Let’s face it – the past few years have been pretty tough on the economy. If you haven’t lost your job during this economic downturn you know someone who has. For many of those people it has been very difficult to find work and it doesn’t look like the job market is going to recover anytime soon. How can you position yourself to either keep the job you have or find a better job? Innovation is Everybody’s Business by Robert Tucker offers some sound advice on developing an Innovator’s Mindset that can help make you “indispensable in today’s hyper-competitive world.”
Tucker introduces seven Innovation Skills:
1) Embrace the Opportunity Mindset. Learn to watch for innovation opportunities that can improve your area of work or ministry. “Is there a better way to do this?” Listen to what other people are saying and look for opportunities to act.
2) Become an Assumption Assaulter. Confront those assumptions that block innovation. They may be personal assumptions (“I’m just not creative enough”); organizational assumptions (“They don’t value innovation where I work”); or industry assumptions (“That doesn’t work in churches”).

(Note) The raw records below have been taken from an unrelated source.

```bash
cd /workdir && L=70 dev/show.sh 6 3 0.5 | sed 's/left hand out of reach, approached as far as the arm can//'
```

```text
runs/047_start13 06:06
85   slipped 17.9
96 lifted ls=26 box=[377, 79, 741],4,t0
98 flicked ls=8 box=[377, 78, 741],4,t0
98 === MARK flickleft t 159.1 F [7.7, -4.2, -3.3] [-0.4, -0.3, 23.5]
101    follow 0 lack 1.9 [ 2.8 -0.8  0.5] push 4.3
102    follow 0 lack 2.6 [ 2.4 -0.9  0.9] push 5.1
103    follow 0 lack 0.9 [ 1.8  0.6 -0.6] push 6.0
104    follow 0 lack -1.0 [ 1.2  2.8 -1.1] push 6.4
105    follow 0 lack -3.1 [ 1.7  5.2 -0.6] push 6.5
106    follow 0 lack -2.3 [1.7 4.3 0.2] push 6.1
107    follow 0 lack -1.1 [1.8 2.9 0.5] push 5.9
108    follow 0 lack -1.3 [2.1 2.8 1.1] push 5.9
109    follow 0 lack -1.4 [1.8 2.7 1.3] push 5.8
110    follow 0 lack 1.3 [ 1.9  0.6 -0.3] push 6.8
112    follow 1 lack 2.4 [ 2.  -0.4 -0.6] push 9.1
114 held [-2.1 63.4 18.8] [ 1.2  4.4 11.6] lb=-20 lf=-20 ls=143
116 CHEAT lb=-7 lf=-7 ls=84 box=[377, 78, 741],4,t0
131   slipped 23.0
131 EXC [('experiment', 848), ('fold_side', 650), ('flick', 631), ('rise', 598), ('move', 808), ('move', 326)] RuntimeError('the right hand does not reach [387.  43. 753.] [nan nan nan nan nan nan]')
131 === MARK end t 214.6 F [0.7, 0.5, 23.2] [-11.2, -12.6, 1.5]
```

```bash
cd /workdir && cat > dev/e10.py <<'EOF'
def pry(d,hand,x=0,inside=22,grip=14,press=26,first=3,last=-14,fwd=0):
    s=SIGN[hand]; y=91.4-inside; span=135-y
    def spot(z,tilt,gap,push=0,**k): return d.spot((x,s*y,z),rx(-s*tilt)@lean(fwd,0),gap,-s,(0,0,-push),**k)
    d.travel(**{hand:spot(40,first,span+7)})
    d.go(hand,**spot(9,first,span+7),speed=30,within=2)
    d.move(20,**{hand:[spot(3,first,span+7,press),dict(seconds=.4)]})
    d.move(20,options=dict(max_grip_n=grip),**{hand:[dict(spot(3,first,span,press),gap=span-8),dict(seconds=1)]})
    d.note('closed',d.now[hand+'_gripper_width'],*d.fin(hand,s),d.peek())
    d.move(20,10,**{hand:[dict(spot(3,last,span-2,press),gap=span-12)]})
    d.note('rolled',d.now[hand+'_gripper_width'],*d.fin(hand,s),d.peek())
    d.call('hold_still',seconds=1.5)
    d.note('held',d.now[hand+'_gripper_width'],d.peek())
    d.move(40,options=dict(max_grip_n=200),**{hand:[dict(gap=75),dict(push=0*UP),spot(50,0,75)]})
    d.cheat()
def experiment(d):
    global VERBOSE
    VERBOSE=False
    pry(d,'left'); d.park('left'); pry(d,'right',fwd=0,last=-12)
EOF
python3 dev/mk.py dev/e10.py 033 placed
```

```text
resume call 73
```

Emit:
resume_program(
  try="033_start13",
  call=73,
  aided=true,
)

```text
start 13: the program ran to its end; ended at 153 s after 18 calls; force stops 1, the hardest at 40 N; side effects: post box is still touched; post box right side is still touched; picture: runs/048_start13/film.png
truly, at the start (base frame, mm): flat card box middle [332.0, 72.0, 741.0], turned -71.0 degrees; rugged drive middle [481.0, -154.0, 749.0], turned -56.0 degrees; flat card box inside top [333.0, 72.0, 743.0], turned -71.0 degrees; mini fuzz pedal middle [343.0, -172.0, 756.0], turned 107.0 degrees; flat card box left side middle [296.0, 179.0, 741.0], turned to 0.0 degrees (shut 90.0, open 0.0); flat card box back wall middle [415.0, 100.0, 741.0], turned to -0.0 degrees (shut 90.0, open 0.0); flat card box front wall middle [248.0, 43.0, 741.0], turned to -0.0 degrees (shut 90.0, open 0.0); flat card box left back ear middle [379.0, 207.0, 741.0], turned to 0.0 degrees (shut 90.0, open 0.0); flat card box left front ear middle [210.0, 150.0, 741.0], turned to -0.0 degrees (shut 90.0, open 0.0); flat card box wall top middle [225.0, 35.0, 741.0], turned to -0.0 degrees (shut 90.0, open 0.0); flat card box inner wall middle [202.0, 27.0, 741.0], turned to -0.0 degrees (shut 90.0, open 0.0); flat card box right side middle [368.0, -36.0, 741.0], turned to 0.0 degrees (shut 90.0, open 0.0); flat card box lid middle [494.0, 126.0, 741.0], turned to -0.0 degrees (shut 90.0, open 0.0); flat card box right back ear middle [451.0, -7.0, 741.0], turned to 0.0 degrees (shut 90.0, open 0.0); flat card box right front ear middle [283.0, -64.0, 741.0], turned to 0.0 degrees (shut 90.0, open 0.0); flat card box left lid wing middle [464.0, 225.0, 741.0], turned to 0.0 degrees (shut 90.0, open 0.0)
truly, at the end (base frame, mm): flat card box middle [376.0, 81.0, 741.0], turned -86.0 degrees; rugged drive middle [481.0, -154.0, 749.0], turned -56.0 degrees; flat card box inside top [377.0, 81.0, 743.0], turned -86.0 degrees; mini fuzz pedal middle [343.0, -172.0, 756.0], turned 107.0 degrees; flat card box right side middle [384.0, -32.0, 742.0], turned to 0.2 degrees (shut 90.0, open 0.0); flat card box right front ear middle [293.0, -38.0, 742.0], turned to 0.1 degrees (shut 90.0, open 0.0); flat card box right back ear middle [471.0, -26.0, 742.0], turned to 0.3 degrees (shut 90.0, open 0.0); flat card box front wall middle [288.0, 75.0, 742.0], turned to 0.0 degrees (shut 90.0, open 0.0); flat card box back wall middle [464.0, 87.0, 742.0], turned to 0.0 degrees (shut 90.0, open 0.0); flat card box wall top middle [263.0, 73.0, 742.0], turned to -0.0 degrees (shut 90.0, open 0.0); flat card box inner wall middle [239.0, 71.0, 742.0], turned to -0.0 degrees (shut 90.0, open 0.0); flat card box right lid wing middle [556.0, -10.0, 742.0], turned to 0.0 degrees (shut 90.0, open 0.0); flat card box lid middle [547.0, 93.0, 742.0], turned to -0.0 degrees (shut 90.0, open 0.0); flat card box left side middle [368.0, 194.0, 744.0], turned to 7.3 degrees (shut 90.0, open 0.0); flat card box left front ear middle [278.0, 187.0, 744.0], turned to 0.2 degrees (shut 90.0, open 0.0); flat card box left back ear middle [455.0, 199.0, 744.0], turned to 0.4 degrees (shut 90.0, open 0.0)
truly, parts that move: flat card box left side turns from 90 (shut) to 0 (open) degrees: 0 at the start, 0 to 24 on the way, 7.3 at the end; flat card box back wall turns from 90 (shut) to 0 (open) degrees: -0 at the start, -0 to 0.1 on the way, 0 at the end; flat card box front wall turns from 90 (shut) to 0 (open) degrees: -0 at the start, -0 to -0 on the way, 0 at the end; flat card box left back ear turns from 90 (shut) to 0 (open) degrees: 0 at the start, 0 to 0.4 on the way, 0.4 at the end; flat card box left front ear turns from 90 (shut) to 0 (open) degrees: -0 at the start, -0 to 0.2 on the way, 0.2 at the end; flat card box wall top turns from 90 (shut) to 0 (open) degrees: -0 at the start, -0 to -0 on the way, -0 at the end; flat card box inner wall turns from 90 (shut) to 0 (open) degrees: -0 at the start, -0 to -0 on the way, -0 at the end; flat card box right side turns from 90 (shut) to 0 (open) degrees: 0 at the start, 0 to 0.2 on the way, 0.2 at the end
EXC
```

3) Cultivate a Passion for the End Customer. What are people “buying” from you? What is your “customer’s” experience like when they “buy” your product? “Step outside the bubble of your culture, interact with enough people, and listen to what they say.” (p. 101)
4) Think Ahead of the Curve. Notice trends, anticipate threats, and discover hidden opportunities.
5) Become an Idea Factory. Become intentional about giving yourself the opportunity to create ideas.
6) Become a Standout Collaborator. It’s all about ‘team’.
7). Build the Buy-In for New Ideas. Overcome the obstacles that stand in the way of your idea becoming a reality.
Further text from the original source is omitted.